3. And this one is the most embarrassing: laughing out loud roughly five times in a crowded Starbucks. Alone. Curled up in a comfy chair. Reading. I couldn’t believe myself. I NEVER do that, but Bill Bryson had me in fits of giggles in public, and, frankly, more people should’ve joined me. That man is hilarious.

Ah. Goodness.

A Smile Goes a Long Way

Today at the tea shop, we had a lot of entertaining customers. My coworker (S) and I would share a look of appreciation (and slightly raised eyebrows) as each one left. It’s crazy how many different kinds of people like tea. And not just tea, loose leaf tea. Before starting at the shop, I’d tried to do the loose leaf thing, but it was too annoying; I wanted something on the go, not something I had to dump dirtily out of my cup. Now, though, I am a convert, praising the qualities of loose leaf tea over the “floor sweepings” people call teabags (don’t worry, that’s not my term – I got it from a customer). I’d imagined most of our customers would be of the female persuasion with short white hair and possibly lipstick and manicured nails. Maybe the occasional green-tea-drinking natural thrown in. But the world of loose leaf tea is far more diverse than that.

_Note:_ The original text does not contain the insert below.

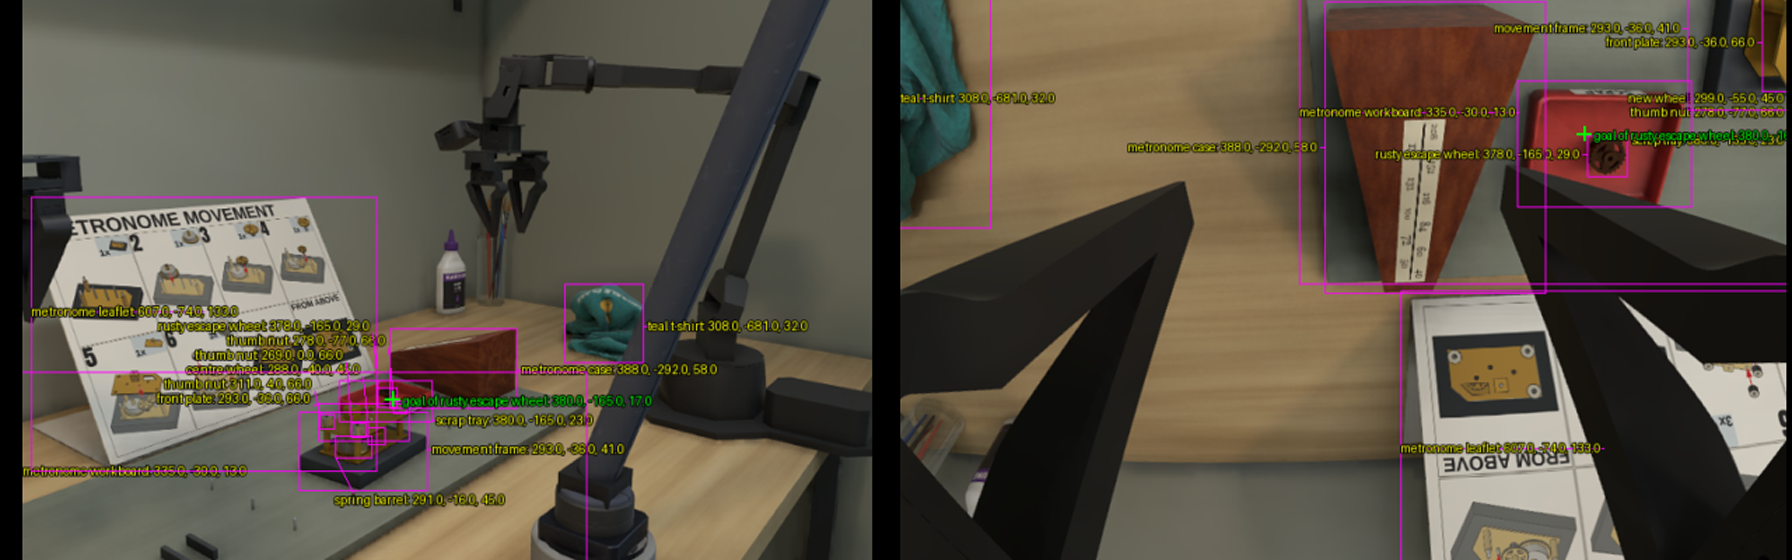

Our first customer came in before we’d officially opened. He knew exactly what he wanted, Russian Caravan, and after quickly paying for it, he proceeded to leave. A mesh tea ball caught his eye as he walked out, and he promptly returned to buy it. That’s the way our day went: customer after customer proclaiming their personalities in a matter of minutes, movements of their bodies telling us if they were excited, sad, tired. So many couples today, and it was so easy to read their dynamics. They had me and S shaking our heads and saying, “Wow, he was way more talkative than she was. She seemed pretty cold.” And it goes on and on like this, with us psychoanalyzing and enjoying all the new kinds of people we meet.

A young family came in later in the day. They’ve been pretty regular customers since the fall, with two little children. The youngest had broken their teapot, and they’d come in specifically to get more vanilla black tea and a mug with a strainer. They found those quickly – and then proceeded to stay for about twenty minutes, just talking with us, smelling teas, letting their children smell teas, and all of us laughing. The dad even remembered S had gone home to California for Christmas, and he asked her about it. It’s crazy how much people remember.

That’s the way it is in such a little shop, where we have to get to know the customers in order to sell them the teas they’ll really like. At the end of the day, we had a woman bring her husband in, and when they came in the door, I heard her say, “Look! I told you they’d be here!” She introduced us to her husband, and then said how great we were and she was going to bring all her friends. Thankfully, I did remember her from two weeks ago, but I had no idea we’d made such an impression. She bought three ounces of Russian Caravan (the best seller of the day, apparently), and said she’d be back in a few weeks.

Just a little reminder that a smile and a little interest go a long way.